Hero Born Read online

Page 24


  Brann pulled his boots back on. ‘Anyway,’ Konall continued, ‘even given all that, I would still not have come. There is no advantage to Ravensrest for those three to be saved: none of them knows enough to be a risk to our security, and none would probably survive long enough to tell much anyway. There was no reason strong enough, if I was being purely logical, for the heir to the title to risk himself.’

  ‘So,’ Brann persisted, ‘what was the reason for the heir to the title to risk himself after all?’

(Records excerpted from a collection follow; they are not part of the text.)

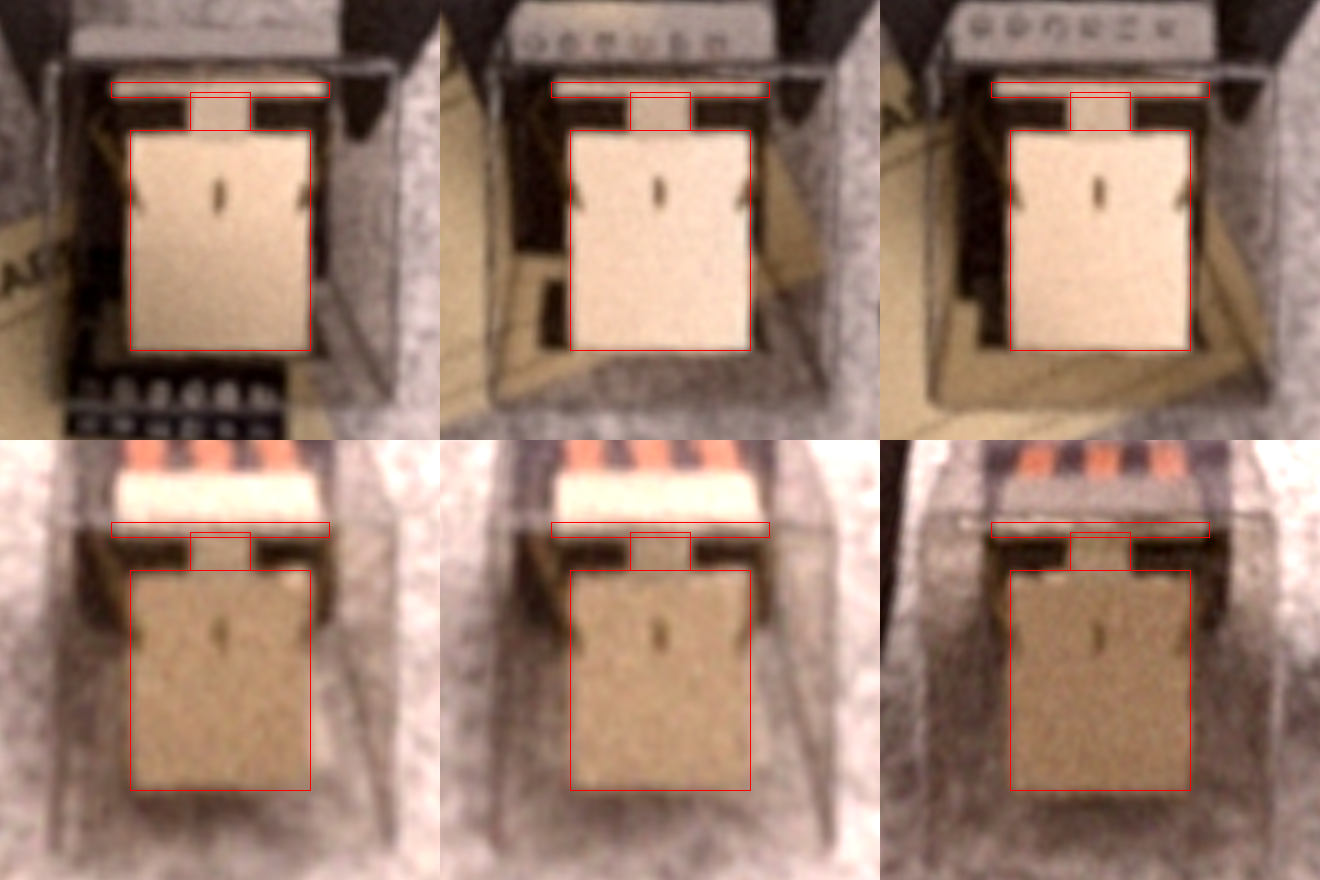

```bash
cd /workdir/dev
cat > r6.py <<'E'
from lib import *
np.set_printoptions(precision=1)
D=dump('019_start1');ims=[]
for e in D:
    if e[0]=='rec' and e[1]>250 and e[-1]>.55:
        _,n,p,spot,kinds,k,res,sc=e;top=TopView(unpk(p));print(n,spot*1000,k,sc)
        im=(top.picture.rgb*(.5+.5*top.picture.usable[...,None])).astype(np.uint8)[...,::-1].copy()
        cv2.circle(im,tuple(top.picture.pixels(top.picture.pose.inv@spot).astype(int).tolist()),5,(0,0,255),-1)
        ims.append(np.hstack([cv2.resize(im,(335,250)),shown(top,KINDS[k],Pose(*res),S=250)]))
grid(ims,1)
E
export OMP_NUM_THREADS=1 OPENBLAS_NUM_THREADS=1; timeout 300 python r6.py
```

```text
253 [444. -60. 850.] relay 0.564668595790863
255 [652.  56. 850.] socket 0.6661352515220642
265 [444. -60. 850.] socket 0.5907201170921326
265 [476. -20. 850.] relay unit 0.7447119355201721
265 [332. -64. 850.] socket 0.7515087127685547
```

  Konall threw the stone that he had retrieved at last from his boot into the trees. ‘It is you, damn your soul. I could not stand the thought of your little accusing face looking at me wherever I went for the interminable period until you leave. If this is what I have to do to escape that, then so be it.’

  ‘So you thought you would bring me for my invaluable assistance,’ Brann grinned.

  ‘So I thought I would bring you in case I needed to shield myself with someone, so do not push your luck,’ Konall grunted, wrapping his heavy cloak around him and curling up against the rock wall. ‘And,’ he added quietly, ‘a slave who I had tied up in the woods and left to his fate saved my life and, as if that were not enough, he was willing to sacrifice himself to let me escape – though I, my town and even my land mean nothing to him.

  ‘Unlike your precious Captain, I have done my duty to my father and my people. Now I must do my duty to him.’

  Brann looked curiously at him. ‘Why do you hate Einarr so much? He must have been gone for much of your life, if not all of it. How can you know him enough to feel so strongly?’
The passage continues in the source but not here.